'28 Şubatta 'Allah' diyen askeri bile tutukladılar'
Türk Silahlı Kuvvetleri'nde (TSK) 28 Şubat sürecinde yaşanan 'irticacı avı'nın boyutları, dönemin tanıkları ve mağdurlarının ifadeleriyle gün yüzüne çıkıyor.
Yüksek Askeri Şura (YAŞ) kararıyla ordudan ihraç edilen Emekli Askeri Hakim Yusuf Çağlayan, o dönemde evinde "Allah" diye bağıran bir astsubayın komutanının emriyle tutuklandığını söyledi. Dosyanın daha sonra kendi önüne geldiğini belirten Çağlayan, baskıları rağmen beraat kararı verdiğini ifade etti. O dönemde en çok irticacı avlayan komutanın terfi ettiğini söyleyen Çağlayan, bir astsubayın ise sadece komutanına "Selamünaleyküm" dediği için tutuklandığını kaydetti.
Üzerinden 14 yıl geçmesine rağmen 28 Şubat sürecinin izleri kapanmak bilmiyor. Milli Güvenlik Kurulu (MGK) toplantısı sonrasında uygulamaya konan kararların mağdurlarının anlattığı hikayeler, yaşanan hukuksuzlukların boyutlarını gözler önüne seriyor. Post modern darbenin mağdurlarından Emekli Askeri Hakim Yusuf Çağlayan, yaşadıklarını 'Orduda ve Yargıda Darbeci Kuşatma' adlı kitabında ele aldı. Nesil Yayınları'ndan piyasaya çıkacak kitapta Çağlayan, dönemin hukuksuzluklarını hem asker hem de hakim gözüyle anlattı.
Cihan Haber Ajansı'nın (Cihan) sorularını cevaplayan Emekli Askeri Hakim Yusuf Çağlayan, İstanbul Üniversitesi Hukuk Fakültesi'ni bitirdikten sonra asker tanıdıklarının teşvikiyle Türk Silahlı Kuvvetleri'ne girdiğini belirtti. 15 sene devam eden meslek hayatında 90'lı yılların başına kadar herhangi bir sorun yaşamadıklarını aktaran Çağlayan, özellikle 94 yılından sonra sıkıntıların artmaya başladığını ifade etti.
'DURUM TERÖR; VAZİFE DARBE' DÖNEMİ BİTTİ. 'DURUM İRTİCA; VAZİFE DARBE' DÖNEMİ GELDİ
Terör olaylarındaki azalmanın ardından asker içindeki darbeci zihniyetin 'durum terör vazife darbe' formülünden 'durum irtica vazife darbe' formülünün işleme koyduklarını ifade etti. Cuntacı zihniyetin terörü de irticayı da kendisine bahane yaptığını kaydeden Çağlayan, "Burada aslında bir irtica söz konusu ve buna dayalı darbe yapılıyor değil. Aslında amaç darbe fakat bunu meşrulaştırmak için irtica ve terör argümanları kullanılıyor." diye konuştu.

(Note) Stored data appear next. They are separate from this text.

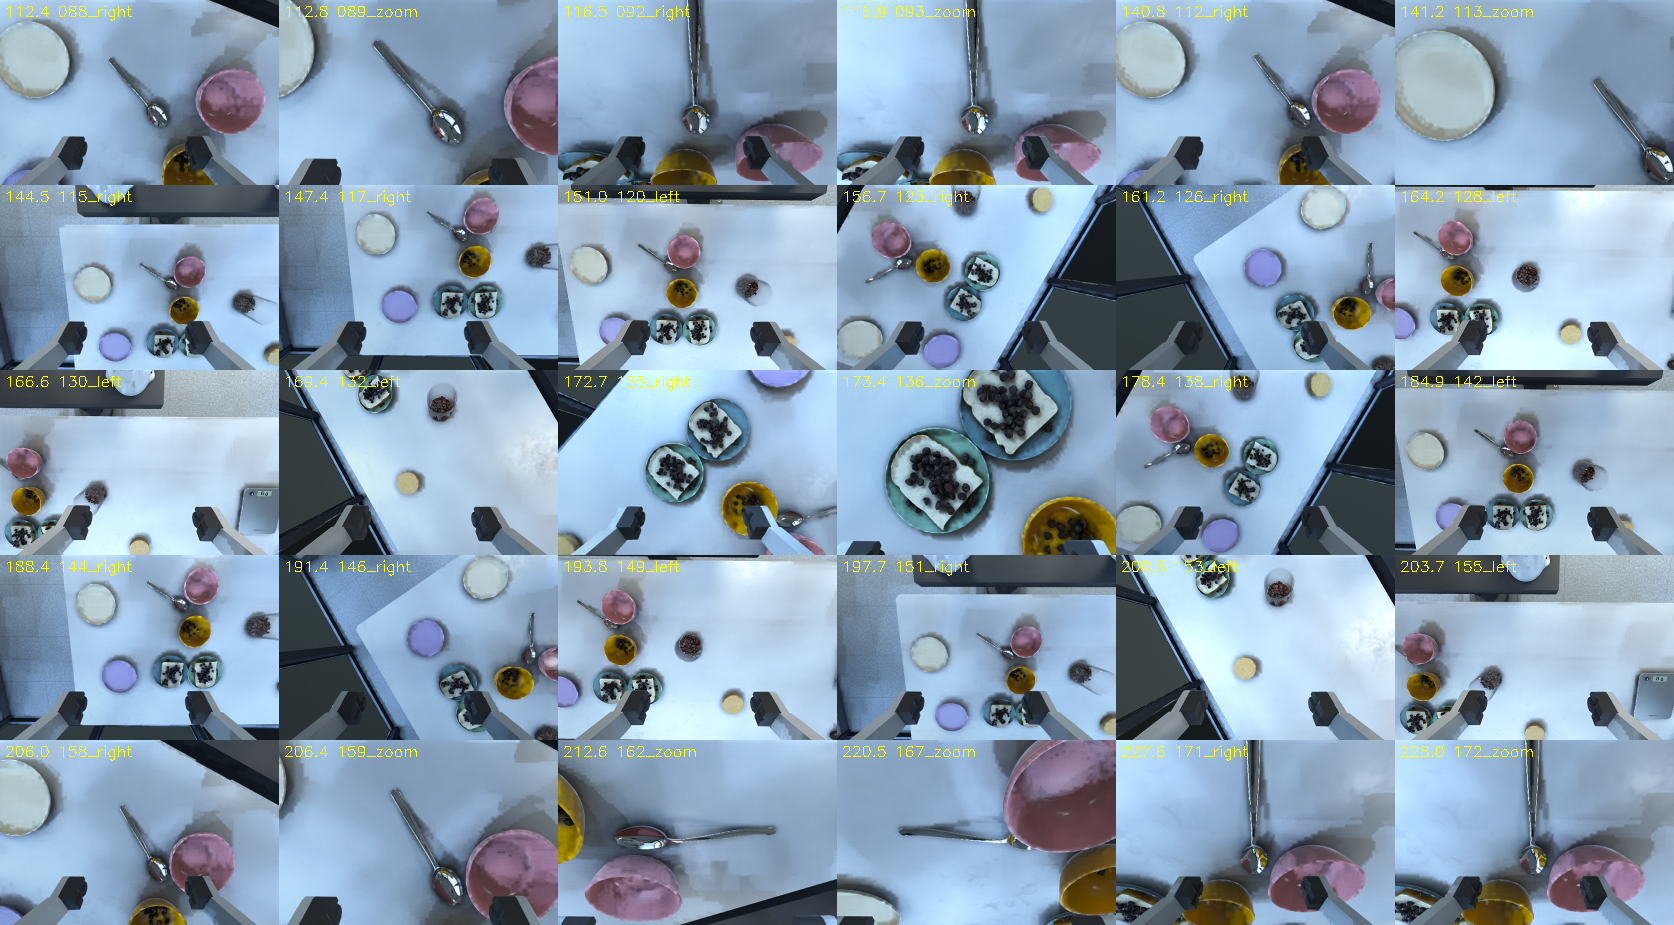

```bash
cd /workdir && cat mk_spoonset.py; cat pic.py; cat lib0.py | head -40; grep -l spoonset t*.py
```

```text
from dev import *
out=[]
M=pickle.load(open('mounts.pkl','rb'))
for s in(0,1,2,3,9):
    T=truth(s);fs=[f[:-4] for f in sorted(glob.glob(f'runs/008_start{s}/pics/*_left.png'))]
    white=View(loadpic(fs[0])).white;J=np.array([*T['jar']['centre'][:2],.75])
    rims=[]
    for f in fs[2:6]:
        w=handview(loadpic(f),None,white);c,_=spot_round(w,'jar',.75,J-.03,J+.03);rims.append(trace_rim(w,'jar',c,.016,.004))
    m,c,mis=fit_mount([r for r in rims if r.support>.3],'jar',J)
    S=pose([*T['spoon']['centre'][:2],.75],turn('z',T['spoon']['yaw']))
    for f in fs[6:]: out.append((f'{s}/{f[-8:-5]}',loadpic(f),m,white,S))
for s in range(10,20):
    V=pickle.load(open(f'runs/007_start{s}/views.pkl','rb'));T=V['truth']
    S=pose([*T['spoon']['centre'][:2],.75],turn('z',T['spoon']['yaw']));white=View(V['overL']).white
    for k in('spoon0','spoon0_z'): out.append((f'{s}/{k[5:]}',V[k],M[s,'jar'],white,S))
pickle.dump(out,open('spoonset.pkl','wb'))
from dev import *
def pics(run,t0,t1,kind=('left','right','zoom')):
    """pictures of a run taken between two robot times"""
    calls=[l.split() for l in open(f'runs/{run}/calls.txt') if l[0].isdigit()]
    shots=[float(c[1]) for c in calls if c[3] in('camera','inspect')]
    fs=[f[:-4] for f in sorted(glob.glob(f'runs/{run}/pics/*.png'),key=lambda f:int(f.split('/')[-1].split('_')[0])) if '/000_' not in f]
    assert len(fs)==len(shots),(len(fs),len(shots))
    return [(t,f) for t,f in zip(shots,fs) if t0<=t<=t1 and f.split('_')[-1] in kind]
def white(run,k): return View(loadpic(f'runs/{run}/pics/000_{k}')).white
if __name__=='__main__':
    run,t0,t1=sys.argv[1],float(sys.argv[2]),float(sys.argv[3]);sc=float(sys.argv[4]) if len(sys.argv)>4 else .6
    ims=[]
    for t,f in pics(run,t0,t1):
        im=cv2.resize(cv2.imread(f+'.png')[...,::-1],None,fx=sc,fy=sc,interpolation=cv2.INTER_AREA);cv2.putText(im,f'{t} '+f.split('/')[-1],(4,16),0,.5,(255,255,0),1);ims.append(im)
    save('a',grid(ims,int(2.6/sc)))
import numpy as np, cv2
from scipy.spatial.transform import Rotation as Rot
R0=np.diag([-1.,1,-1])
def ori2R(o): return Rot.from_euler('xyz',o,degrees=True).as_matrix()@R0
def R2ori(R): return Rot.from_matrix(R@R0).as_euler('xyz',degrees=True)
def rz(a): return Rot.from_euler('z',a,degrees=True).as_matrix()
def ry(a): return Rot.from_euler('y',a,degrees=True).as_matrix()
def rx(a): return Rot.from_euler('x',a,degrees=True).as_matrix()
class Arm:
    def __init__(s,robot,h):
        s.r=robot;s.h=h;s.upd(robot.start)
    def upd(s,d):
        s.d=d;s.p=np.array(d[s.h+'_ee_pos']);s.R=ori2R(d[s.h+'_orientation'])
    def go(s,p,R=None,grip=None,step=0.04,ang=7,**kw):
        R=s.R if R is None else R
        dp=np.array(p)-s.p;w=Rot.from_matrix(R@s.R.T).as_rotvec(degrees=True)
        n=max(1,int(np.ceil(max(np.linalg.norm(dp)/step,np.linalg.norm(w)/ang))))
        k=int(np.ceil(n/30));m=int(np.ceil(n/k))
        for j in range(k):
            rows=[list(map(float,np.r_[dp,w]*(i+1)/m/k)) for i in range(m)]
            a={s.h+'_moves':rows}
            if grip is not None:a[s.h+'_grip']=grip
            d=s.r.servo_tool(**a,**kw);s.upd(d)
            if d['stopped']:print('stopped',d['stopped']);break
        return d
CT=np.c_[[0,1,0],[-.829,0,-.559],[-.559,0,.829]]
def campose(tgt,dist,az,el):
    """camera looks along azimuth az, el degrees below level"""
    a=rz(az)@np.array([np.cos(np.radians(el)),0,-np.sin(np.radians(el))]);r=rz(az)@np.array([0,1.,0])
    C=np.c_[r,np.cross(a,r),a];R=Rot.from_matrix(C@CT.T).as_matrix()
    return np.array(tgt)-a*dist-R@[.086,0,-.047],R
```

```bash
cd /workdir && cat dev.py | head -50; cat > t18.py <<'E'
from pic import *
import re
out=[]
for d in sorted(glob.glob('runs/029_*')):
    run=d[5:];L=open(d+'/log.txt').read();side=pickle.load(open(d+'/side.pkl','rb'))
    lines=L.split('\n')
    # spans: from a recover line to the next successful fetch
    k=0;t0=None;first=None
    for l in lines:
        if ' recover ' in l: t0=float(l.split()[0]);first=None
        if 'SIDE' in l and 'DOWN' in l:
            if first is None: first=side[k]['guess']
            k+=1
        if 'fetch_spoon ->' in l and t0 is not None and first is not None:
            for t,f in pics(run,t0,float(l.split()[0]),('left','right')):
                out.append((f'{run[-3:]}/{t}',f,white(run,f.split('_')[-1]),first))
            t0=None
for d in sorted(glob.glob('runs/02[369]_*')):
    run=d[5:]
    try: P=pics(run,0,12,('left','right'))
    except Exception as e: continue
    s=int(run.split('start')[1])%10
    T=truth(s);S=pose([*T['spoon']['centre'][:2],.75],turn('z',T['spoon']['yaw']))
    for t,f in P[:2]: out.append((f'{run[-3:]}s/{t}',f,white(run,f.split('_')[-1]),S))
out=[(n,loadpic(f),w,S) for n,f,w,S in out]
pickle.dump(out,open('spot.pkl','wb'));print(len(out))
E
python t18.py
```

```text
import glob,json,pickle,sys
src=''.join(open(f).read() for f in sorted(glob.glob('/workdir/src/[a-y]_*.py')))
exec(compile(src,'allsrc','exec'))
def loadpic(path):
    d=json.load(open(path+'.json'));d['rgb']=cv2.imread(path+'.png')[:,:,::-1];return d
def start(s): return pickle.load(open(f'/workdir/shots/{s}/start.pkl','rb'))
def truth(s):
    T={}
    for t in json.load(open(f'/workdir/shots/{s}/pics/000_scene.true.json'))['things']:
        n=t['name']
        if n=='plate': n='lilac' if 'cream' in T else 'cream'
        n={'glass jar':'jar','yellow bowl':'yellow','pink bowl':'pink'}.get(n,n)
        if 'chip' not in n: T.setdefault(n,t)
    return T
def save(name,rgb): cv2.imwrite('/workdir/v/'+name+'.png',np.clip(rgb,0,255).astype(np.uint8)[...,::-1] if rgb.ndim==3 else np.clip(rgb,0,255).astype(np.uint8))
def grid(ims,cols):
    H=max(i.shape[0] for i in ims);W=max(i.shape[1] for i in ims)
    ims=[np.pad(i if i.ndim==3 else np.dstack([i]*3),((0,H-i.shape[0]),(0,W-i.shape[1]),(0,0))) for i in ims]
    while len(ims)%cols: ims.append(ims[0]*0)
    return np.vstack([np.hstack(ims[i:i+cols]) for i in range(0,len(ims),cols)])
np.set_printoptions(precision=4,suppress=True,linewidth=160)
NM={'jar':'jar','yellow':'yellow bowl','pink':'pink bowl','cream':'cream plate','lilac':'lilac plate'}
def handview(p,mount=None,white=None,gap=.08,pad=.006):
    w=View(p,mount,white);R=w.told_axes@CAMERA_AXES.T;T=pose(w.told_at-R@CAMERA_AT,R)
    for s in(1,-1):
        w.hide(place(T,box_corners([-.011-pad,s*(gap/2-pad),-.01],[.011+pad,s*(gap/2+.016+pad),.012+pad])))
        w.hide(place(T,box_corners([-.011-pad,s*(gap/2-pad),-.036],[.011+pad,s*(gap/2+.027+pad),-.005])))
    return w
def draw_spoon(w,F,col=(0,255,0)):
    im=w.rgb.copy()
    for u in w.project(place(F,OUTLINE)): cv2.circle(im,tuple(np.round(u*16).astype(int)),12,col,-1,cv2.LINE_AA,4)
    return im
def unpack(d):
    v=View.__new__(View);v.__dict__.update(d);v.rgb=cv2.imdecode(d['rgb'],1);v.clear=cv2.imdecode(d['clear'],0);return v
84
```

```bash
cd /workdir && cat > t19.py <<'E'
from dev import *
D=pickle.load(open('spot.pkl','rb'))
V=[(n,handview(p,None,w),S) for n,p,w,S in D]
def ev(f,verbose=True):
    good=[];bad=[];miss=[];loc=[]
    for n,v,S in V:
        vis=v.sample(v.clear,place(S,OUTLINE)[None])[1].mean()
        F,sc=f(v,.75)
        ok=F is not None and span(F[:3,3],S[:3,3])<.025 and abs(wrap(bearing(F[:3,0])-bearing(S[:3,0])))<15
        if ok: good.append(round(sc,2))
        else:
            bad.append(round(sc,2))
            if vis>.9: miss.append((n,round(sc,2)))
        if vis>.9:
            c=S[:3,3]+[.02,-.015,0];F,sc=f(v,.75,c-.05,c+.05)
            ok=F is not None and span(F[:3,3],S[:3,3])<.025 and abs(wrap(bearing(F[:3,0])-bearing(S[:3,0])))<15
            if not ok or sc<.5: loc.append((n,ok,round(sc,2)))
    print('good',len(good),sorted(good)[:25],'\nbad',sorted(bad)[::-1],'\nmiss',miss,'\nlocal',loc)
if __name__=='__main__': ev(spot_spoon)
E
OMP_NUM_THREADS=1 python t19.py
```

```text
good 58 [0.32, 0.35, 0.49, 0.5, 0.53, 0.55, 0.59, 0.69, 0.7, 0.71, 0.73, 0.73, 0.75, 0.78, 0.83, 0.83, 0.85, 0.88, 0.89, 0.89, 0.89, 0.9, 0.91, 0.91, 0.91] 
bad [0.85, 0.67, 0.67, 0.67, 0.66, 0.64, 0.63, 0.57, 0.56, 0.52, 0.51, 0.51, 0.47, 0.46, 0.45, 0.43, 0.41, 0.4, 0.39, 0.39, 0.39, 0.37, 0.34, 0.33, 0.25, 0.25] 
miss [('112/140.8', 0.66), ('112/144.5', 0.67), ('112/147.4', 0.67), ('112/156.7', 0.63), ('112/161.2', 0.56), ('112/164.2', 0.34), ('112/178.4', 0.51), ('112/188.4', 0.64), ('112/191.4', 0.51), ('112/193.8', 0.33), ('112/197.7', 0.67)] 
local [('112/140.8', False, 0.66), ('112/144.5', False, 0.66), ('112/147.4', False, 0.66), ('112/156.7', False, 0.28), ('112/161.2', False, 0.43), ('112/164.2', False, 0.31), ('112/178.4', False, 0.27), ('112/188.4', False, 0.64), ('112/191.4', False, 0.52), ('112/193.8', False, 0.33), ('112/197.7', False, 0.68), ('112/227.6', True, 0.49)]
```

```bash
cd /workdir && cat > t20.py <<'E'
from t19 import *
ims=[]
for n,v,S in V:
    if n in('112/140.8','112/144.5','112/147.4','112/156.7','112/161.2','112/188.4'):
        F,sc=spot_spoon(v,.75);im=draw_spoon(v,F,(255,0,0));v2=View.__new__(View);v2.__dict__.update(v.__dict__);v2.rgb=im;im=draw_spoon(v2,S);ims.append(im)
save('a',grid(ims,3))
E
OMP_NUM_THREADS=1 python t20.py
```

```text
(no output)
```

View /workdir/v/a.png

Daha sonraki dönemlerde yaşanan psikolojik harekatların ortaya çıktığını anlatan Çağlayan, tamamen mizansen bazı olayların topluma ve TSK'nın kendi içindeki unsurlara karşı kullanıldığını belirtti.
O dönemde yayınlanan emirlerdeki 'Birlik komutanları kendi birliğinden başka birisi tarafından irticacı personel bulundurduğu takdirde irticayı himaye etmekle suçlanacaktır' maddesinin TSK personelinin adeta kimyasını bozduğunu anlatan Çağlayan, bunun üzerine bütün komutanlarının birlik içinde irticacı avına çıktığını söyledi. Çağlayan, "Böyle bir risk altında bulunan bir birlik komutanı ne yapabilir. En ufak bir dini tutumu veya dini bir anlam ifade eden davranışı titizlikle mercek altına alıp bu şekilde yani kendisini korumak için böyle bir suçlamayla karşı karşıya kalmamak için normal dini davranışlar dahi çok farklı algılanmaya başladı." şeklinde konuştu.
'İrticacı avı'nın lojmanlarda da devam ettiğini ifade eden Çağlayan, ailelere de diğerlerini fişlemek için görevler verildiğini söyledi. Bazı ailelerin "Bize böyle bir görev verildi ama biz sizi biliyoruz siz iyi insanlarsınız. Sizin hakkınızda iyi rapor veriyoruz." şeklinde izahatta bulunduğunu belirten Çağlayan, "Bütün davetlere kasıtlı olarak çağrılıyorduk. Gelmesen zaten suç. Geldiğin zaman eşin başörtülü, içki içmiyorsun, eğlencelere iştirat etmiyorsun. Bundan dolayı zaten davranışlarımız mercek altında, her halükarda huzursuz bir ortam." ifadelerini kullandı.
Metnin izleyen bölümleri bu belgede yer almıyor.